REVIEW: The Host (Gwoemul)



Taking its cue from both the movies of the 1950s (Them!, Gojira, The Beast From 20,000 Fathoms) and the revisionist monster films (Aliens, Lake Placid) Bong Joon-Ho’s Gwoemul has already become the highest ever grossing film in South Korea. What stands the film apart from other recent big budget Hollywood outings such as King Kong, and Godzilla is that here such is popularity is justly deserved.

Opening with the dumping of toxic chemicals from a U.S. military base into the Han River, the film wastes little time in revealing the ‘monstrous’ result of those actions. When the monster does emerge, it brings its appetite. Tearing through scores of people along the riverbank, the creature, best described as a large angry amorphous amphibian wreaks instant havoc. Among the victims is Hyun-Seo, the young daughter of Gang-Du who lives and works in a riverside canteen with his aging father, and sister, an Olympic archer. Rounded up by authorities fearing a viral contamination, Dang-Du, insisting that his daughter has survived the attack, engineers his family’s escape to go in search of her, and the monster.

Gwoemul’s success is not difficult to account for.
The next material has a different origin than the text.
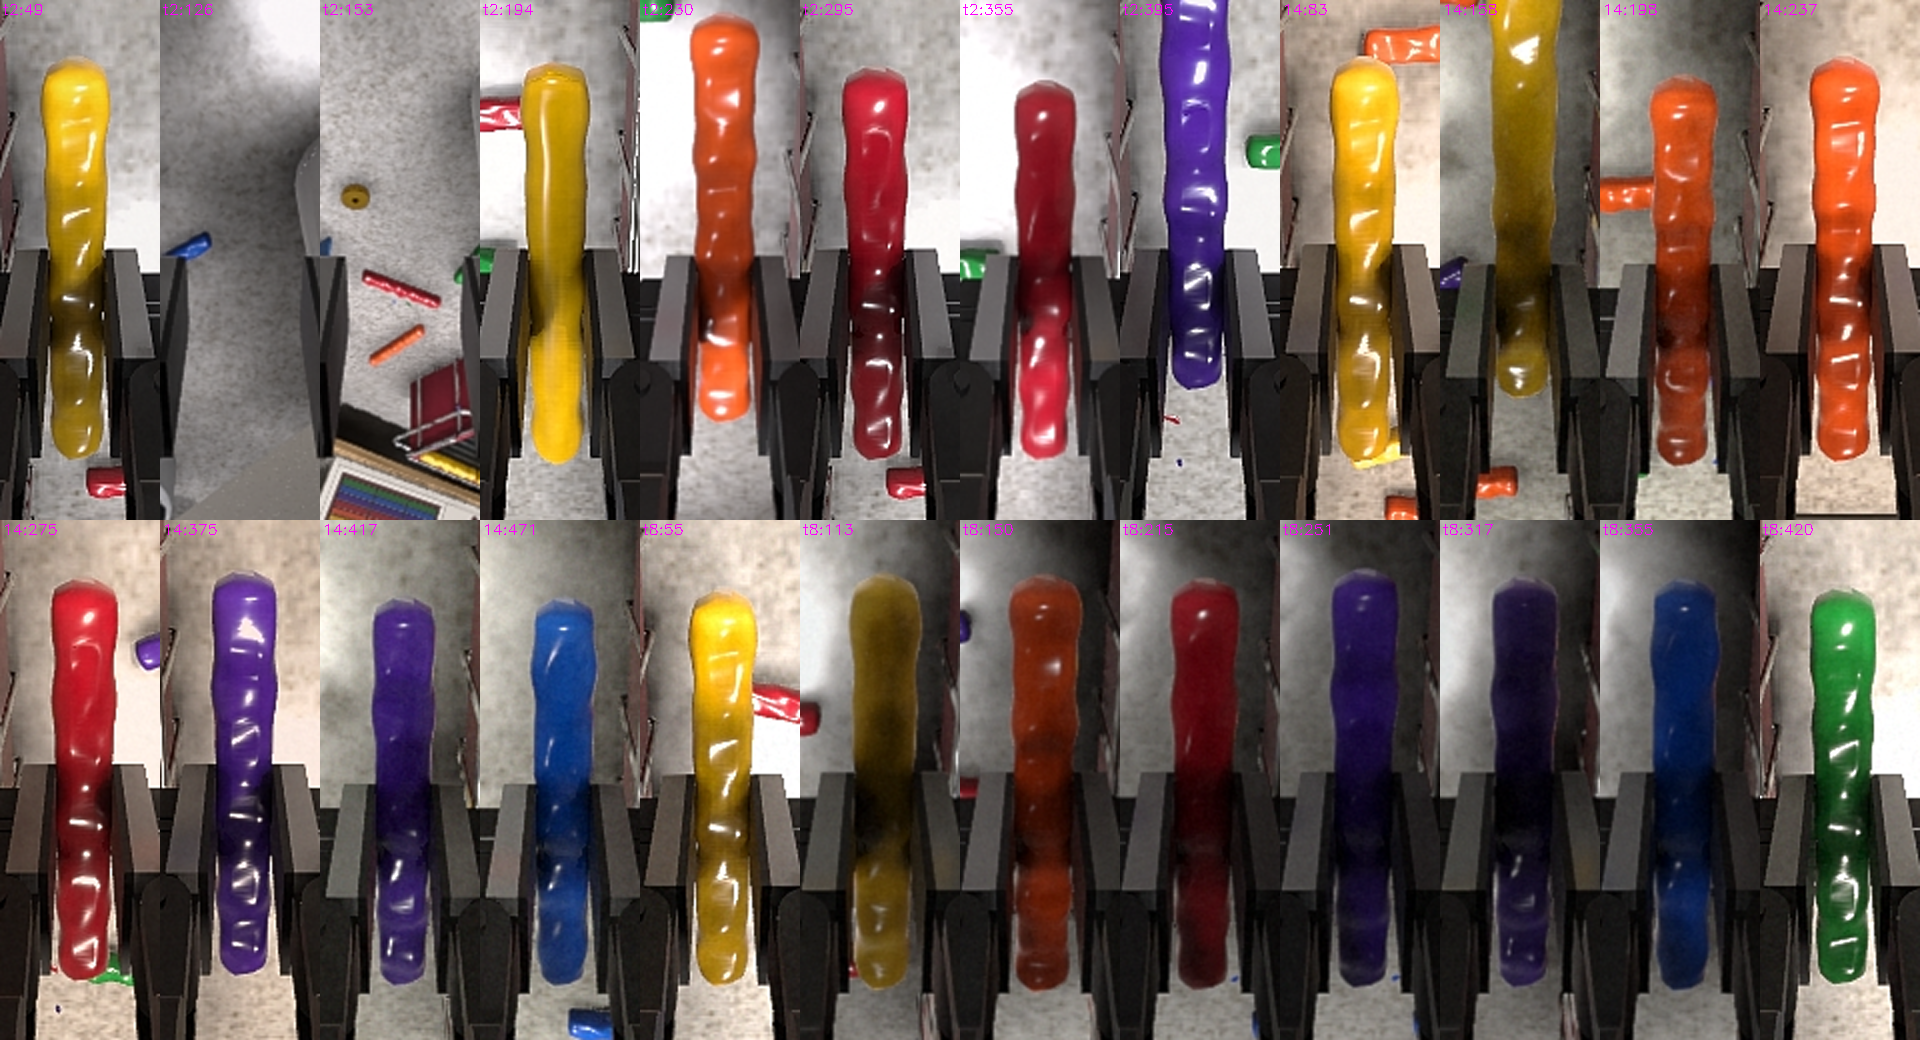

Not only does the film look superb, (the monster is a rare example of artful CGI), but the central characters are so likeable, that it’s hard not to feel drawn in emotionally by Dang-Du’s desperate hunt for Hyun-Seo. But while Gwoemul works well as a dynamic ‘monster film’ it is at the same time a highly political work. Lurking beneath the narrative, in the chemical dumping, government cover-up, media spin, unlawful detentions, and the U.S. developed “Agent Yellow” an insecticide designed to kill off the beast, is a deliciously satiric anti-authoritarian sentiment. It’s also one of the best films of the year.